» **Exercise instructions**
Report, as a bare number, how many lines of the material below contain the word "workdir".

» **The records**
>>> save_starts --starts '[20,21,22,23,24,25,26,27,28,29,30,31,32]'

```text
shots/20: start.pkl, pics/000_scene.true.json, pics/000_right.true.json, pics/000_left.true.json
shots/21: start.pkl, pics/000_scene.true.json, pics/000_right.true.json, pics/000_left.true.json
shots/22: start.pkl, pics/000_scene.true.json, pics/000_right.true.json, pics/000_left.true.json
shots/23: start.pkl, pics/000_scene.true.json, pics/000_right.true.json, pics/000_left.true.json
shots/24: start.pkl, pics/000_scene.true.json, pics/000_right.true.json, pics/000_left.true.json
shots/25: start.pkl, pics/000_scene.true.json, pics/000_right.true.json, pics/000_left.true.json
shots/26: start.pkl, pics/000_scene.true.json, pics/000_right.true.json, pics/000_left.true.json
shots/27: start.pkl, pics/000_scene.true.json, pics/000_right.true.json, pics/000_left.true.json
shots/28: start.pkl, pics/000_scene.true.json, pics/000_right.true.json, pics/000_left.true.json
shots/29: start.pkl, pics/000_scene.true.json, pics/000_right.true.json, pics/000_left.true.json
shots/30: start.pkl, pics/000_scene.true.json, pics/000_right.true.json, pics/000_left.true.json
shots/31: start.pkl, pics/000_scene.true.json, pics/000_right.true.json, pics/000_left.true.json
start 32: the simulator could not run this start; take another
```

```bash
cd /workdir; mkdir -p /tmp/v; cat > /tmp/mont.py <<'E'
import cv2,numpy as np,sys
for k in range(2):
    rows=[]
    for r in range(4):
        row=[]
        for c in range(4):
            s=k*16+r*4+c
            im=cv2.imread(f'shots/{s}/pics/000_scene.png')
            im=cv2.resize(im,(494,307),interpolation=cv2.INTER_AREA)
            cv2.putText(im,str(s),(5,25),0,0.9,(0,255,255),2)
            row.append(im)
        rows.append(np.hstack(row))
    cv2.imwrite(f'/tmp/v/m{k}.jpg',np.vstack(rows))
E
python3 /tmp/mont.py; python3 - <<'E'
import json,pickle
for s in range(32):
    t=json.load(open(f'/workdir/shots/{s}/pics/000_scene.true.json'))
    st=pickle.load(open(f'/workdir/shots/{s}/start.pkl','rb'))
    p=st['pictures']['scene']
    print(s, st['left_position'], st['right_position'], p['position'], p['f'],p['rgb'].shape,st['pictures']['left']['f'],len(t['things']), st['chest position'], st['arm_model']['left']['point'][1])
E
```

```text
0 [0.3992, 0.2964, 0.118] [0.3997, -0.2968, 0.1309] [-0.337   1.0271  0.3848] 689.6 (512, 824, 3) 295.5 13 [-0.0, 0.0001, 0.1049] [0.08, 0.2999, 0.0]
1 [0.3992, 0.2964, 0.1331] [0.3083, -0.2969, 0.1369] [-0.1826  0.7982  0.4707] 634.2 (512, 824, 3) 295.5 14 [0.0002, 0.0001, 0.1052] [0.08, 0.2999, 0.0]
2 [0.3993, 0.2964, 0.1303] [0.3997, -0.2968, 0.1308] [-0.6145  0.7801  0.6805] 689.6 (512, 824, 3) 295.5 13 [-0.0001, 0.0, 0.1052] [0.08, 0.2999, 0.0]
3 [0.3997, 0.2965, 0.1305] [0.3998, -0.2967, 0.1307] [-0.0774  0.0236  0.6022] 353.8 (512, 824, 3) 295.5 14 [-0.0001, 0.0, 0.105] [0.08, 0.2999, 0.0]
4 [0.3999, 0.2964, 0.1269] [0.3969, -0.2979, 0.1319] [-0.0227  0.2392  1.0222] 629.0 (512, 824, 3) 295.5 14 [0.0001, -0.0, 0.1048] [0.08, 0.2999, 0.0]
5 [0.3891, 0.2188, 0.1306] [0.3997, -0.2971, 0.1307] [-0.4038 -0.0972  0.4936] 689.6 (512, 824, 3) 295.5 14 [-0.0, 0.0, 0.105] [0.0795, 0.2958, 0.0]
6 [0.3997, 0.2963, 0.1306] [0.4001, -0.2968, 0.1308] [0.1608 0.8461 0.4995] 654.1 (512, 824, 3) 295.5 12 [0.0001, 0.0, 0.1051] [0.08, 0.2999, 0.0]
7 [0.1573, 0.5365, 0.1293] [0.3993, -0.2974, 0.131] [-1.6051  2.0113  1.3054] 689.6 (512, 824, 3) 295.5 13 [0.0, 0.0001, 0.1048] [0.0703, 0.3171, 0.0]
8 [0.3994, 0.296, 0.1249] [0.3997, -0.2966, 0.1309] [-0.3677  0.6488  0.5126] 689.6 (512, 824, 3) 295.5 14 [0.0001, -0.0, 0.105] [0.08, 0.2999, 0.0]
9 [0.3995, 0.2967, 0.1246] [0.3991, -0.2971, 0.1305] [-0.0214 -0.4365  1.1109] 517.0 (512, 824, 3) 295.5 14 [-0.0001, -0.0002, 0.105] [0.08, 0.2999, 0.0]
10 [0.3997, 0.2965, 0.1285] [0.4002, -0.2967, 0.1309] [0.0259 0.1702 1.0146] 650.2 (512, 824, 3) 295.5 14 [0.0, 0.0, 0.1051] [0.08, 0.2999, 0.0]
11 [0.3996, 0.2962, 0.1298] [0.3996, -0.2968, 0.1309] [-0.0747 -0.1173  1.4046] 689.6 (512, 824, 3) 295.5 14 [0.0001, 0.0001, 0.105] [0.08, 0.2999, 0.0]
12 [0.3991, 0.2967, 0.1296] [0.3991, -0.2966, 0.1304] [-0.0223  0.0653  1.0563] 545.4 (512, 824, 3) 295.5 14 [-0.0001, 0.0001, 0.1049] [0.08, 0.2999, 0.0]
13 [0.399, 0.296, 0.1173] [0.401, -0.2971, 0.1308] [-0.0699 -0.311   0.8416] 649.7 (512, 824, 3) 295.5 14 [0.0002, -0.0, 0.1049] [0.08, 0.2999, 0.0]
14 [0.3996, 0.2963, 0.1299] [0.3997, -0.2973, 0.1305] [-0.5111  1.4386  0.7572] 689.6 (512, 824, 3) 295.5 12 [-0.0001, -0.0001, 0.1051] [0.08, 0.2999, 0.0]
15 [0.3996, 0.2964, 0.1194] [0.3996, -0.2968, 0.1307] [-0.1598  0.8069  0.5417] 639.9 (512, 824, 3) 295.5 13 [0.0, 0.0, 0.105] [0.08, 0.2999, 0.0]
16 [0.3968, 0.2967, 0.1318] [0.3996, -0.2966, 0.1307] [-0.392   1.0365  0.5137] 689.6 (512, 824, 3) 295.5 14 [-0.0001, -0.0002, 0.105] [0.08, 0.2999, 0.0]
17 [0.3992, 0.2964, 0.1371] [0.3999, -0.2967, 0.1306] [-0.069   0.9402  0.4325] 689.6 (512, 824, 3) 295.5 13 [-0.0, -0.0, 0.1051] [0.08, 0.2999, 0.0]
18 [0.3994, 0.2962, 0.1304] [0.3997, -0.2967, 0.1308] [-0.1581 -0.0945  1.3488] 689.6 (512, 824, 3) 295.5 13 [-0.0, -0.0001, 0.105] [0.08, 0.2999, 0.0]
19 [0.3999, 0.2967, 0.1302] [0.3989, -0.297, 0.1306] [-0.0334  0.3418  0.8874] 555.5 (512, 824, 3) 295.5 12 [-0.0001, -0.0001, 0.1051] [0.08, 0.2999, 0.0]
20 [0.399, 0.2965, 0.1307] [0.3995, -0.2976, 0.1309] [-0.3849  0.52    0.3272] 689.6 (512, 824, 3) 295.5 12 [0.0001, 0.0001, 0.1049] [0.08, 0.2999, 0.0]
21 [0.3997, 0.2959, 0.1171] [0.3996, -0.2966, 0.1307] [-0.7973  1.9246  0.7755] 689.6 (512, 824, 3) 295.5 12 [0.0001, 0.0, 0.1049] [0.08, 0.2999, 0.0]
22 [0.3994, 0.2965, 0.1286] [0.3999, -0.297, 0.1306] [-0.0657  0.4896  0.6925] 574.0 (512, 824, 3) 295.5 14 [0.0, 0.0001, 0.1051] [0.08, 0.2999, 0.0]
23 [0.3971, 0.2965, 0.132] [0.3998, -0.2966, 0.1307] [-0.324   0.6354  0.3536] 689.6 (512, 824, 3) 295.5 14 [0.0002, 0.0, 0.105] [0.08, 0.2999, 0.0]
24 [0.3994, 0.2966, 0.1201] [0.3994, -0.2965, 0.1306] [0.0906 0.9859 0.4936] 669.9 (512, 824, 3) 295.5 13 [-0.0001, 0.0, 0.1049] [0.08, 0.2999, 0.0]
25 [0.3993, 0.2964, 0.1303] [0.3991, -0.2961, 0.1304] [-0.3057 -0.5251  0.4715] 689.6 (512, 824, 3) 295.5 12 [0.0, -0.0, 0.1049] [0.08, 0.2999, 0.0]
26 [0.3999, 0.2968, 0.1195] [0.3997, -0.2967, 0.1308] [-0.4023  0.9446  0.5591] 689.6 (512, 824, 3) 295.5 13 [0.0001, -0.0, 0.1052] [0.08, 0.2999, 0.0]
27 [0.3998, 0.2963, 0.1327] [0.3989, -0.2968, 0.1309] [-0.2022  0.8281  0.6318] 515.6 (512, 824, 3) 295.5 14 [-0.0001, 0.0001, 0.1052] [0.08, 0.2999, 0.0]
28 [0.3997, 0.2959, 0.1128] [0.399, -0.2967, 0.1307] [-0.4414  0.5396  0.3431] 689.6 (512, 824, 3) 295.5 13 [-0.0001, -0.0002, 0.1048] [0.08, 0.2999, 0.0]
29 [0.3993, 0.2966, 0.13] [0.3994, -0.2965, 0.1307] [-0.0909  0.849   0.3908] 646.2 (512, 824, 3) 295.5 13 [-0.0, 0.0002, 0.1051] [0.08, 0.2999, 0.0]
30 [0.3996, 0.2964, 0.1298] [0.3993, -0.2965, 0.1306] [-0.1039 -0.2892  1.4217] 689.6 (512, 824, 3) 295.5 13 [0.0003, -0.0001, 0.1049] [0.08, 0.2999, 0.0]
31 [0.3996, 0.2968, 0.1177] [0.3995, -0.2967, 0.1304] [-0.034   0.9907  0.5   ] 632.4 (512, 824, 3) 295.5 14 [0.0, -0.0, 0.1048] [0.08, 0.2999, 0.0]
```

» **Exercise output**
3